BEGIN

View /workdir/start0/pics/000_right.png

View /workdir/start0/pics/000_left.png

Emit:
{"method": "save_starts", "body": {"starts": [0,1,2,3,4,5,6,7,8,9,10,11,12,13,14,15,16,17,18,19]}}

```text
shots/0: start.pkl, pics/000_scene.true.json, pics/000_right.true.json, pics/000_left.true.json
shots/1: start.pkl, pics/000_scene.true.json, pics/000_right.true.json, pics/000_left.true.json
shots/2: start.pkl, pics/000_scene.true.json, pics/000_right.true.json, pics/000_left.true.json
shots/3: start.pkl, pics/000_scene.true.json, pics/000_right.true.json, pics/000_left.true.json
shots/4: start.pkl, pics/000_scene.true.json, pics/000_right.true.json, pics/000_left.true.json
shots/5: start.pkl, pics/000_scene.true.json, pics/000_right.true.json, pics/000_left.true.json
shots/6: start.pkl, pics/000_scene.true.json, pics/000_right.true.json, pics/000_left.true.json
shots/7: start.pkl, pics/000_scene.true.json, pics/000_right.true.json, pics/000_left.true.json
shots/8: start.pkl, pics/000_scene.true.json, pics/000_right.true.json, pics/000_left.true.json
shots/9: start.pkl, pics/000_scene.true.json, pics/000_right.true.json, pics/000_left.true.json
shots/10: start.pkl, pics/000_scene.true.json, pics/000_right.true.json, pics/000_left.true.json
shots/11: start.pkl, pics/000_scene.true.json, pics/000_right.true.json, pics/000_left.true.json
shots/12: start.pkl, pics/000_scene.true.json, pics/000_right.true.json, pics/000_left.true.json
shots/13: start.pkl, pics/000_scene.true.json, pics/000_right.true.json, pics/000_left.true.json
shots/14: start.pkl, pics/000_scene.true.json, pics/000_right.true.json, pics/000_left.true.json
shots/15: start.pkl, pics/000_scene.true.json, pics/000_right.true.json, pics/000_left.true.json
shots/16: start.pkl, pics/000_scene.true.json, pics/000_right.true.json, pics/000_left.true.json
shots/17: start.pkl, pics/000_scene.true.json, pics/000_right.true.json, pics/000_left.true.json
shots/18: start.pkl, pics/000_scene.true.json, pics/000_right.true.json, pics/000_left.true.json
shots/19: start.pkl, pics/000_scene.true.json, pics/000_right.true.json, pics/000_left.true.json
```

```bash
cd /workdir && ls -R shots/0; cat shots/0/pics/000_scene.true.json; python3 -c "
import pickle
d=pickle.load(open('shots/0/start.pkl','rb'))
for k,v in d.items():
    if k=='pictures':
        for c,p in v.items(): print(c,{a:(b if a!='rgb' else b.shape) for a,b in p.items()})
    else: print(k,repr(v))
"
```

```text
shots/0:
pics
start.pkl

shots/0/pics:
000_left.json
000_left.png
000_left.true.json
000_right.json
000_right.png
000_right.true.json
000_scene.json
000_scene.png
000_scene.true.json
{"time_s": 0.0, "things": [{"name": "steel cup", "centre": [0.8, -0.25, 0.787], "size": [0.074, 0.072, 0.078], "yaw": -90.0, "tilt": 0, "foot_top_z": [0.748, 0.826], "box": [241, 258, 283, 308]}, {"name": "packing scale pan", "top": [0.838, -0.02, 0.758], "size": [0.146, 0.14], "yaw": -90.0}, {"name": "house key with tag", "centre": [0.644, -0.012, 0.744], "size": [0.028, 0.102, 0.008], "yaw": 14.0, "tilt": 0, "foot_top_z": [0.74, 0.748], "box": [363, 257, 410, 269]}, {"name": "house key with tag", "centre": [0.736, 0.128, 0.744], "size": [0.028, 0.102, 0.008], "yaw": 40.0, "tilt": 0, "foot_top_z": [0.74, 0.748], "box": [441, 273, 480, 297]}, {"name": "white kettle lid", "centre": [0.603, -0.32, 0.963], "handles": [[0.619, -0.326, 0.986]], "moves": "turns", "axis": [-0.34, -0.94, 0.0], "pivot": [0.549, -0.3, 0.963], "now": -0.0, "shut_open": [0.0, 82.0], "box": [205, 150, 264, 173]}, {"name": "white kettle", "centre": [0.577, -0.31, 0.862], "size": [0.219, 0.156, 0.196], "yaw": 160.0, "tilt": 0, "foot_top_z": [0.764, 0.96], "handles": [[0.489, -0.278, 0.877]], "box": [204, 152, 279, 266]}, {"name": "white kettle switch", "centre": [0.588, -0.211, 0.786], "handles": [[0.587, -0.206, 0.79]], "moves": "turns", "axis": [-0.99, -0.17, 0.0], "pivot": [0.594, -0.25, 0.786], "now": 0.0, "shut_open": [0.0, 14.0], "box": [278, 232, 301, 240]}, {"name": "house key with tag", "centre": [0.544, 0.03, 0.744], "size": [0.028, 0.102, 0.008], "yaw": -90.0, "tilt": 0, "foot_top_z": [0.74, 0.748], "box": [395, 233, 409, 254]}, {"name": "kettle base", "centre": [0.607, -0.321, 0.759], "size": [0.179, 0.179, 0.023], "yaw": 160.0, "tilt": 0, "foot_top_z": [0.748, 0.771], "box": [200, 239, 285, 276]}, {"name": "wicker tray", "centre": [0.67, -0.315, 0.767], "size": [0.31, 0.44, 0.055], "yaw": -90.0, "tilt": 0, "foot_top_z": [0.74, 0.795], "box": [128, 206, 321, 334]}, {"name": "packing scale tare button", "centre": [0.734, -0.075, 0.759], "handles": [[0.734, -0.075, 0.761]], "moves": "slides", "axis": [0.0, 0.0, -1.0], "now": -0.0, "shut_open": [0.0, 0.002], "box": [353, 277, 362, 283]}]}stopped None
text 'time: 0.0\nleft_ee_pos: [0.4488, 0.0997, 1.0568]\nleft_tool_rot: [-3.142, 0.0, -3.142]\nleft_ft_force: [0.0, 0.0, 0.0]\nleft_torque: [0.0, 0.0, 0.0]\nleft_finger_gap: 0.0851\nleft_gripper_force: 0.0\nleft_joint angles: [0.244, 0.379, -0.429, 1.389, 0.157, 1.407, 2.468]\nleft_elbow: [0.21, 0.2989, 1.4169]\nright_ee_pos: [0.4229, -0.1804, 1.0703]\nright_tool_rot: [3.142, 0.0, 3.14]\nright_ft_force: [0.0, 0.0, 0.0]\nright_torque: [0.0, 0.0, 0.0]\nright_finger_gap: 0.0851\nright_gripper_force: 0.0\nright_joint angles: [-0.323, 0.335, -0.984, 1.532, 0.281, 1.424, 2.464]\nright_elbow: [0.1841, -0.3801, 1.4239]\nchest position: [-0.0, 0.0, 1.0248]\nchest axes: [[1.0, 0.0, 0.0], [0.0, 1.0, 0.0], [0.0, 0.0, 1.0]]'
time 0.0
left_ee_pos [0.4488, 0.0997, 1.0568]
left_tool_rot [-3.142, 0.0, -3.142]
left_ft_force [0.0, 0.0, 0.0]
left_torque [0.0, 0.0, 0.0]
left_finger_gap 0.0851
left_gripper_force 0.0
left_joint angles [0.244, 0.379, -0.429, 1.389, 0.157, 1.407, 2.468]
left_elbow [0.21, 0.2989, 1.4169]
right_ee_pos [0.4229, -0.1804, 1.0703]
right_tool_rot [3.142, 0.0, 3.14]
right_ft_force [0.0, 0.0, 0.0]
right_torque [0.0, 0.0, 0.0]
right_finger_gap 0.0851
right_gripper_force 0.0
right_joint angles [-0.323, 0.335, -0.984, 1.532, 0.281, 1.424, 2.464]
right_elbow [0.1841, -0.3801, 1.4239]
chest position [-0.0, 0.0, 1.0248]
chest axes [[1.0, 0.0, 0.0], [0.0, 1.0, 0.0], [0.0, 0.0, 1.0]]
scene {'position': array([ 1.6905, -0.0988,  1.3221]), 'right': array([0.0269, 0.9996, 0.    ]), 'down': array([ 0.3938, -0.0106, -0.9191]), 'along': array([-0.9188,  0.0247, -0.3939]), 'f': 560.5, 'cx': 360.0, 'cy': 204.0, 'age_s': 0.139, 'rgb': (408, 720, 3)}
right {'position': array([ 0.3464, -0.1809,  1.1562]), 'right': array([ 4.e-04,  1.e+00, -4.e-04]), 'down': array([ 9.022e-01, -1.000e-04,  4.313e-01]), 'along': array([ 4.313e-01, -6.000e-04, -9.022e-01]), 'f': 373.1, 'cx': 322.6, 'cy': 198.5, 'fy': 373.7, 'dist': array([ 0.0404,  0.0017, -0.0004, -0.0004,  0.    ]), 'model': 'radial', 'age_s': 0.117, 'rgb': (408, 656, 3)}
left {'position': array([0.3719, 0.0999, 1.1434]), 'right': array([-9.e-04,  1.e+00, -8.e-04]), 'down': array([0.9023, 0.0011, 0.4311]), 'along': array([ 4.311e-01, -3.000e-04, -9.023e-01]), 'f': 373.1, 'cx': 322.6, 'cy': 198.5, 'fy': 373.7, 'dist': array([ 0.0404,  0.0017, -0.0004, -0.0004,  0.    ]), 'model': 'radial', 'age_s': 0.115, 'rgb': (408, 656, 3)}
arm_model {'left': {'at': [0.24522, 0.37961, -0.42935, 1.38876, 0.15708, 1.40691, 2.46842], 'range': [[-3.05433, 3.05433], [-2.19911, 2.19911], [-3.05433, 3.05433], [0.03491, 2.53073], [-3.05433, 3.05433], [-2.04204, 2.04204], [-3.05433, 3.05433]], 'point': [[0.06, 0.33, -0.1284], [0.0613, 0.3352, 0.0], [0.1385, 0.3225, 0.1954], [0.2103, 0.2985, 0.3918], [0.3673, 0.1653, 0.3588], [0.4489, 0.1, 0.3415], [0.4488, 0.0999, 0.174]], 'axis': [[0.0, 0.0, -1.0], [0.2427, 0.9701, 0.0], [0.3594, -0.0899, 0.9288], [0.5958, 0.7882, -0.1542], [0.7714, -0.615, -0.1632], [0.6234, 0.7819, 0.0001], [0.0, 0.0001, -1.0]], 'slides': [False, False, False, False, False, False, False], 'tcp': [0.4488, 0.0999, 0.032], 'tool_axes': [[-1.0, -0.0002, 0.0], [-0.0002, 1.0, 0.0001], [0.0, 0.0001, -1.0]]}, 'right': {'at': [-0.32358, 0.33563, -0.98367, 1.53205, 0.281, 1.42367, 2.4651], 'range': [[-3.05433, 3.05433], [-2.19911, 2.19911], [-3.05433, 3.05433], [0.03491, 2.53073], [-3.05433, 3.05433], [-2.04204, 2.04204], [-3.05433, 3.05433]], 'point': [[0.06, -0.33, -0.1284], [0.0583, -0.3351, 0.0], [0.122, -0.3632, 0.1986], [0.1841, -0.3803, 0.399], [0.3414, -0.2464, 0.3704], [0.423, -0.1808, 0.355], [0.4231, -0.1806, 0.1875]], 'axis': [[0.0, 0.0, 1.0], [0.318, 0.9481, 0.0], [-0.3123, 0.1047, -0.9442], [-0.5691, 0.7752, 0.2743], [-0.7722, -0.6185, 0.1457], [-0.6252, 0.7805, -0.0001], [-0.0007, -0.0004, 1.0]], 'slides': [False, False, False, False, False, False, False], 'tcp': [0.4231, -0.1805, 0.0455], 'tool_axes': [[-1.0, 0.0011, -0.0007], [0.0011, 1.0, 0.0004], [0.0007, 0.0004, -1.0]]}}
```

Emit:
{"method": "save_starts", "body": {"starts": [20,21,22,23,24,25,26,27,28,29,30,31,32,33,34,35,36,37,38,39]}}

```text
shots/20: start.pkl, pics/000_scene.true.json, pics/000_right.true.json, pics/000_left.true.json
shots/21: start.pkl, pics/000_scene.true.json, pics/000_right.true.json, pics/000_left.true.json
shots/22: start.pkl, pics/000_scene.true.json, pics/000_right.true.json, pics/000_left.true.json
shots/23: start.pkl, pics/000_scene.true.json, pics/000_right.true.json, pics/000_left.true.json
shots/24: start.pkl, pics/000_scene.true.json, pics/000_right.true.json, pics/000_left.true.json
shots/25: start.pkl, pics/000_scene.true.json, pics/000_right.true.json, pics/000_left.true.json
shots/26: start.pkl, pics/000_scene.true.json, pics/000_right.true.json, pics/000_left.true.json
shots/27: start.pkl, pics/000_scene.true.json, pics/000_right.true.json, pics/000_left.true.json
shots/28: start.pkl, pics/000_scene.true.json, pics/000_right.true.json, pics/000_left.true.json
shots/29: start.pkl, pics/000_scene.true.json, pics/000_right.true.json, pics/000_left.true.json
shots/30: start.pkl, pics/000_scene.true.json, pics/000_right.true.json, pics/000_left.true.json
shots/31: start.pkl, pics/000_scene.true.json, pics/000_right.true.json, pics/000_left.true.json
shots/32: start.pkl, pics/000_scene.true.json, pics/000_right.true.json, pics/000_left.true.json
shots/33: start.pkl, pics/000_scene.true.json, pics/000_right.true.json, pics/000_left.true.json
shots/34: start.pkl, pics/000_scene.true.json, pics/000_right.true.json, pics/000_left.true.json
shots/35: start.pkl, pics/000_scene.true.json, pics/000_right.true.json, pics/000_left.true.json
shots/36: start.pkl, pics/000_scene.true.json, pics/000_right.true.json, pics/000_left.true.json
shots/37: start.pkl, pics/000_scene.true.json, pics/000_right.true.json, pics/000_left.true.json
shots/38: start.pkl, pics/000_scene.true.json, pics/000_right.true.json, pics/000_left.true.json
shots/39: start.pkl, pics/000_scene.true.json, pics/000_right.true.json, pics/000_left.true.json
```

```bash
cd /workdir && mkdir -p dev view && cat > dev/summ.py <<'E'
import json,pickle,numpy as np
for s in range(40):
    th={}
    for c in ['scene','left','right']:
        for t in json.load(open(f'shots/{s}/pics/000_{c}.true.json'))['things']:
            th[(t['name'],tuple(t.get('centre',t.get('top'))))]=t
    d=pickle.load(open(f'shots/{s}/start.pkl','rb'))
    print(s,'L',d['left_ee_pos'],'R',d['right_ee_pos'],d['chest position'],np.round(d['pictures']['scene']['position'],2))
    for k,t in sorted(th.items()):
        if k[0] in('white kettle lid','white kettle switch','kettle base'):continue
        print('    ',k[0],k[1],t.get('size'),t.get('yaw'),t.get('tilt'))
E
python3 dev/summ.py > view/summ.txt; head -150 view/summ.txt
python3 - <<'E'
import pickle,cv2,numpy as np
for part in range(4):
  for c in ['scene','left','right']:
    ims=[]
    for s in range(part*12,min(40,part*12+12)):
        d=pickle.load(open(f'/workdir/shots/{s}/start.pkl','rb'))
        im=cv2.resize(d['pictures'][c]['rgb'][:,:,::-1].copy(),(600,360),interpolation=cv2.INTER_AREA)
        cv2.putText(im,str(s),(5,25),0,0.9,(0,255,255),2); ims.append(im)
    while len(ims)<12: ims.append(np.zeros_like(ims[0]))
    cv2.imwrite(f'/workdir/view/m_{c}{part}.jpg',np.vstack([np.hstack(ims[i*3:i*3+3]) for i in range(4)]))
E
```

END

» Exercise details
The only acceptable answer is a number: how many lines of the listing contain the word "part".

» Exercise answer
3